Title: Re: Prices Cannot Stabilize
Post by: Rassah on January 13, 2012, 09:23:22 PM
Bitcoin is only like gold if all of the gold miners were competing over the same mine. You would have either one miner get X amount of gold, or N miners getting X/N *(mining power/total mining power) gold per miner. I understand that scarcity is a fundamental qualification for a commodity to become a currency, so maybe it's OK for Bitcoin to have such extreme scarcity since it is so highly divisible. Maybe I should rethink my knowledge on theory of money, since I'm familiar with the basic properties required for something to be money but have never thought about how those properties can counterbalance one another.

Nah, you're pretty much right. There will definitely be booms and busts, regardless of what currency we use, and you're right that people will buy up more when the price goes up, and sell more when it goes down. Hopefully price rising up will drive holders to cash out, and prices going down will cause willing investors to buy it up, but if that barely works in the stock market, I would expect for it to work for bitcoin either.
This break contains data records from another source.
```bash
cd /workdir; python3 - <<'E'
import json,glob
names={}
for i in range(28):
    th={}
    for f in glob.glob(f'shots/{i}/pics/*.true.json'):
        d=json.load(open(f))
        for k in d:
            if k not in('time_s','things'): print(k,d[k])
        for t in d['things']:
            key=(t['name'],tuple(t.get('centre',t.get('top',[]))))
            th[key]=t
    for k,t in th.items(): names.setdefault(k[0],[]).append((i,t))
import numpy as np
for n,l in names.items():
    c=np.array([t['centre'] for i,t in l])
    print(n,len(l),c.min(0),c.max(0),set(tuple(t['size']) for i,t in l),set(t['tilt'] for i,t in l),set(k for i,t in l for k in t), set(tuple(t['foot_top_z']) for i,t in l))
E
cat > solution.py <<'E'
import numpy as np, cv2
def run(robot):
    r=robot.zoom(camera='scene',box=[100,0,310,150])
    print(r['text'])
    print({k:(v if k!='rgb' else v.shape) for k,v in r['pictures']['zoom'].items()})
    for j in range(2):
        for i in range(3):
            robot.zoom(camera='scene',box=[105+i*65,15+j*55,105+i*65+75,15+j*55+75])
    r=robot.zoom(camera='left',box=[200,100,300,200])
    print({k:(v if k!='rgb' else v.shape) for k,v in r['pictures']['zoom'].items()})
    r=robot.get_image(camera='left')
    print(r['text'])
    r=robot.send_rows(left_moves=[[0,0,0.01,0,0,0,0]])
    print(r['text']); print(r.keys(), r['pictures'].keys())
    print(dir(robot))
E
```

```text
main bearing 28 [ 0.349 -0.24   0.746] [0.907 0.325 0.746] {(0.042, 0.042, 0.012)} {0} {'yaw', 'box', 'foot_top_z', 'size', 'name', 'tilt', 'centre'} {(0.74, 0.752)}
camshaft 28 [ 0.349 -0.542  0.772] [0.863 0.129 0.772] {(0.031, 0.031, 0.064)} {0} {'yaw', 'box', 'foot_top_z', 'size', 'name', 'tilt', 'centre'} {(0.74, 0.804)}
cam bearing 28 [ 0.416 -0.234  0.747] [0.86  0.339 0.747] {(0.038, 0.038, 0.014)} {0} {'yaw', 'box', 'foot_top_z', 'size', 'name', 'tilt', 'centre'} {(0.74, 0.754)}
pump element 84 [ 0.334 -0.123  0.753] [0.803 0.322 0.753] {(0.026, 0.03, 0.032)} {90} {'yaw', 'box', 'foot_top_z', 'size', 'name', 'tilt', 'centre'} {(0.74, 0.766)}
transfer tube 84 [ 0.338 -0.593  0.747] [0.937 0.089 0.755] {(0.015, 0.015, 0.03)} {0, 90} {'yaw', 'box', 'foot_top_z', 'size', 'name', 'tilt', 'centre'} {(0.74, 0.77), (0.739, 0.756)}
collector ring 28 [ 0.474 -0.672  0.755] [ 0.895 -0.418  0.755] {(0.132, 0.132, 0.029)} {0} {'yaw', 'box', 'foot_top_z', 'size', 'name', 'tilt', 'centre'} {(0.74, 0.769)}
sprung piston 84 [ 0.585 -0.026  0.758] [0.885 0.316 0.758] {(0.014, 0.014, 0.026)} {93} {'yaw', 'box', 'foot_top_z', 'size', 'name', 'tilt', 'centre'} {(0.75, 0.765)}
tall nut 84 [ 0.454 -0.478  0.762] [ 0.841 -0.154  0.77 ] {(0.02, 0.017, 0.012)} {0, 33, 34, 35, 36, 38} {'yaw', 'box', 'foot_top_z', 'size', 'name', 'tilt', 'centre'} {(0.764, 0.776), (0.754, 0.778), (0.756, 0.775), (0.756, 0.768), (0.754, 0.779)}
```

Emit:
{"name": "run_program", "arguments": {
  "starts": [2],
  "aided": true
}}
Our main hope is that in the long run people will understand that the value of a bitcoin is mainly as exchange, not as investment, and resist running to it every time they see it increase in value a bit, but considering it's a strong and dependable store of value, I fully expect everyone to run to it every time the economy hits a snag. Maybe eventually we'll end up with a self-interested party holding a vast store of bitcoin, and releasing it into the market or buying it up to try to keep the prices stable, the way DeBeers does for diamonds now.


Title: Re: Prices Cannot Stabilize
Post by: Dansker on January 13, 2012, 10:10:17 PM
Bitcoin is only like gold if all of the gold miners were competing over the same mine. You would have either one miner get X amount of gold, or N miners getting X/N *(mining power/total mining power) gold per miner. I understand that scarcity is a fundamental qualification for a commodity to become a currency, so maybe it's OK for Bitcoin to have such extreme scarcity since it is so highly divisible. Maybe I should rethink my knowledge on theory of money, since I'm familiar with the basic properties required for something to be money but have never thought about how those properties can counterbalance one another. In fact, maybe a theoretically optimal currency is one that approaches infinite scarcity and infinite divisibility. Thanks for contributing to the discussion and getting me to reconsider my initial complaints.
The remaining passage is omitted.